How this annoying driver behaviour could lead to a $272 fine

·News Reporter
·4-min read

There is nothing more frustrating on the roads than having slower cars hogging the right-hand lane causing other drivers to take risks as they struggle to get past.

Thankfully, there are rules to punish those sitting in the fast lane when it isn’t necessary and not keeping to the left-hand side of the road.

These rules are strictly enforced and with a combination of both financial penalties and demerit points threatening drivers, it can be a strict deterrent. So just how costly could it be?

Woman angry behind the wheel. Source: Getty Images
It's a driving habit that annoys many people, but did you know you could be fined for it? Source: Getty Images

Always stick to the left

Keeping to the left to allow faster traffic through is a general theme throughout Australian society whether you are on an escalator, pavement, and of course on the roads.

It’s a rule that is applied nationally with each state using the guidelines set out in the Australian Road Rules.

In the regulations, Rule 129 clearly states: "A driver must drive as far as practicable to the far left-hand side of the road".

Traffic in Brisbane. Source: Getty Images
Hogging the right lane can incur hefty penalties. Source: Getty Images

Anyone caught not following this is then automatically at risk of being given a penalty should they be caught doing so by police or other regulatory bodies.

It’s also backed up by the ARR’s Rule 130 which requires drivers to avoid using the right lane on a multi-lane road unless they are:

  • Overtaking

  • Turning right or making a U-turn

  • Avoiding an obstruction

  • All other lanes are congested

Here, drivers are only required to stay in the left lane if the speed limit is signposted as being over 80km/h or there is a sign indicating to “keep left unless overtaking”.

There aren’t any exceptions given to the rules meaning that there aren’t any loopholes or side rules to exploit when pleading your case to the authorities.

Fines and demerit points aplenty

No matter where you go across Australia, you will almost certainly be handed some sort of financial penalty for failing to keep to the left if caught by police.

On top of that, most states also add several demerit points to your licence just to hammer home that the actions you were doing could be potentially dangerous.

NSW: The authorities in NSW are fairly strict on the matter. They will issue a fine of $272 and add two demerit points to your licence. The fine increases to $349 if they take place on a multi-lane road.

VIC: Drivers in Victoria must keep left when driving on a multi-lane road with a speed limit of 80km/h or more, or where there's a "keep left" sign, unless overtaking. Those that don't could be facing a fine of $182 and two demerit points to their licence.

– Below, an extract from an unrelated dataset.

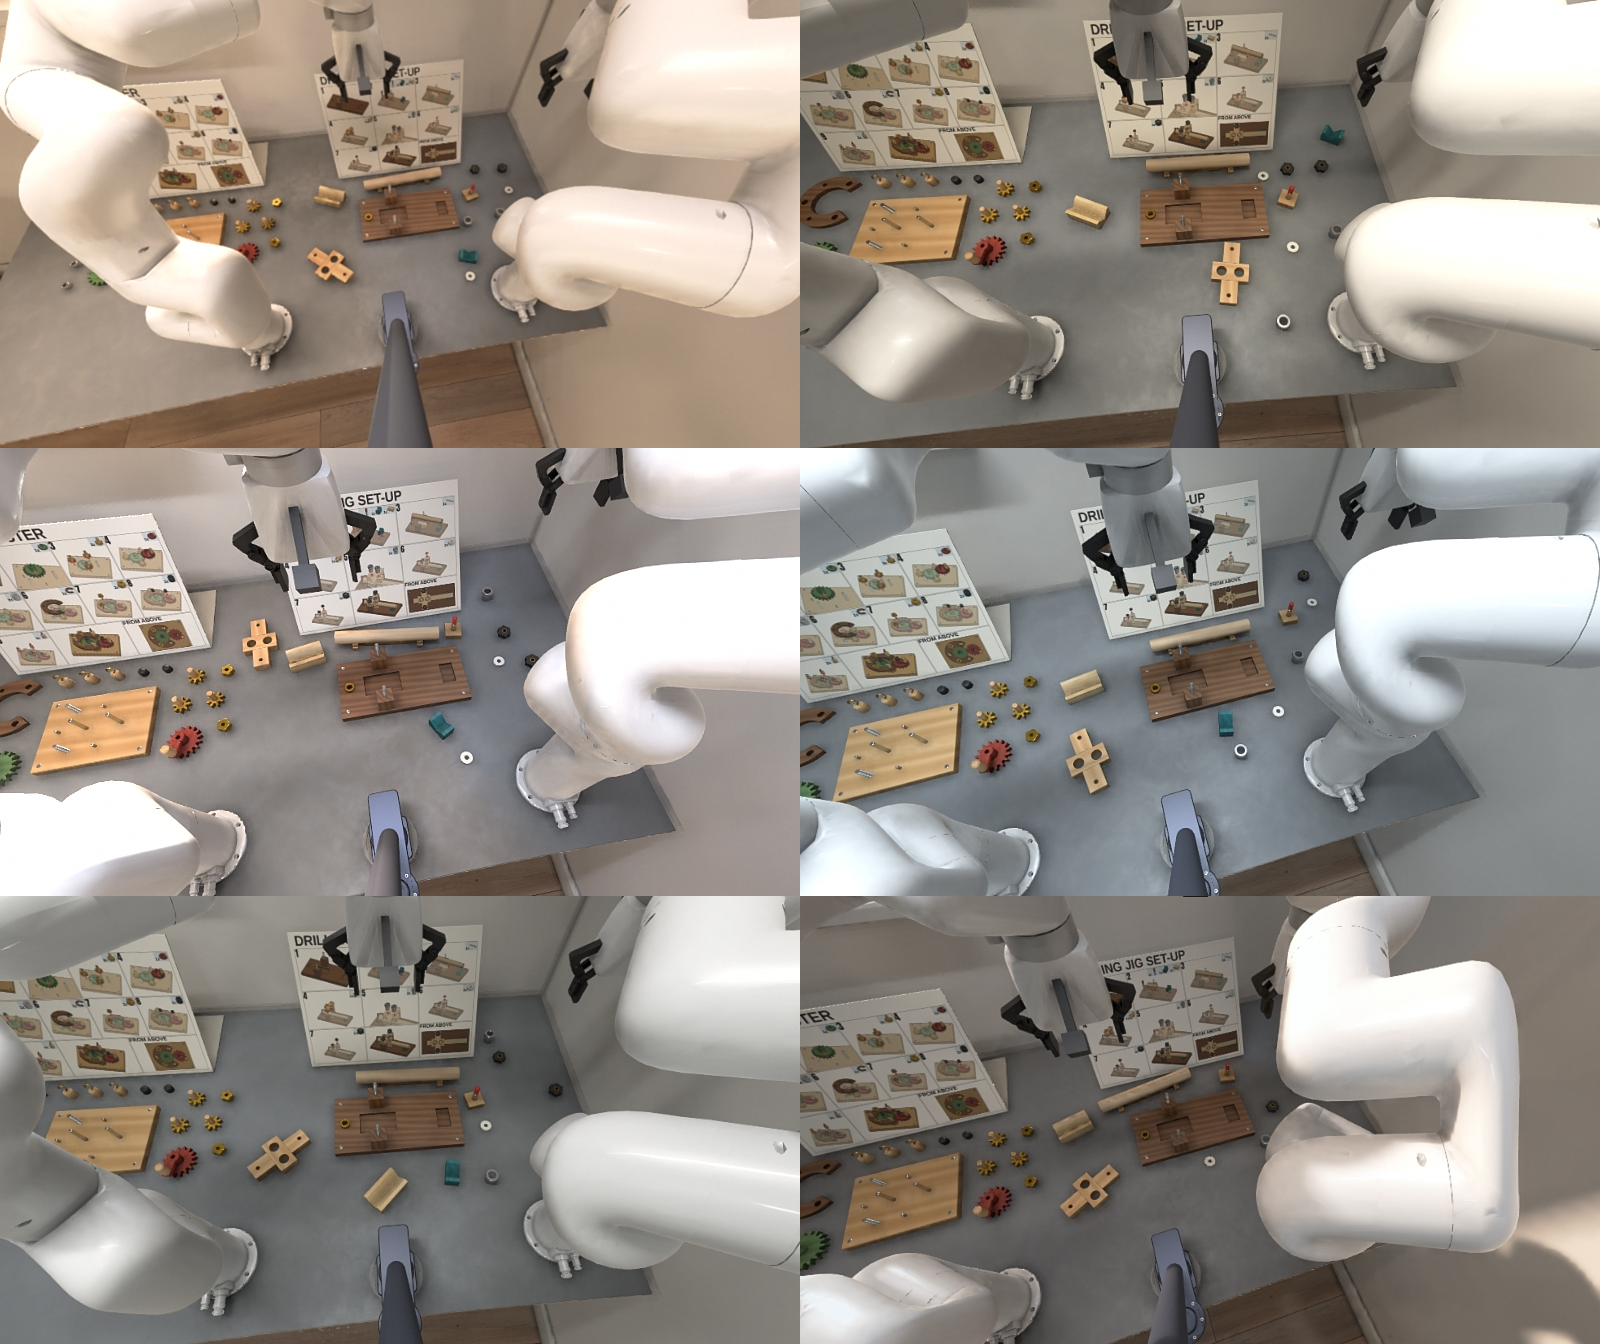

QLD: Queensland drivers need to keep left when driving on a multi-lane road with a signposted speed limit more than 80km/h or face an $82 penalty. The Sunshine State also has a general rule about keeping left on all roads, breaking which could see offenders issued with a $110 fine and two demerit points.

SA: With the additional $92 levy for breaking road rules, offenders in SA will get lumped with a $424 fine and two demerit points.

WA: WA has the most lenient penalties for lane hogs as they will be issued a $50 and also cop two demerit points.

ACT: The authorities are pretty strict on those caught breaking lane rules in the nation's capital as offenders will be slapped with a $380 and two demerit points.

TAS: Tasmanian drivers face a fine of $130 and two demerit points should they fail to keep left on the roads.

NT: The rules are a little different in the Northern Territory compared to the rest of the country. As the offence is classed as a general offence, it allows police to charge up to 20 penalty units should they wish. With one penalty unit equating to $157, you could face a maximum fine of $3,140.

Rule doesn't just apply to cars

In some states, the rules for keeping left are applied to all forms of vehicles – not just cars and it can be applied to driving or riding on all paved surfaces in public areas.

Tasmania has specific rules allocated to both scooter drivers and pedestrians who do not keep to the left when on the roads.

Any offending parties could face a fine of $43 should they be caught in the act. In Queensland, anyone riding e-scooters has to keep left whenever riding on a footpath or a side street.

If anyone is found breaking these rules or driving them on a major road, the rider will have a penalty of $137.

It’s safe to say then that you need to keep left whenever travelling in public areas otherwise you could cop a fine no matter what mode of transport you have chosen to use.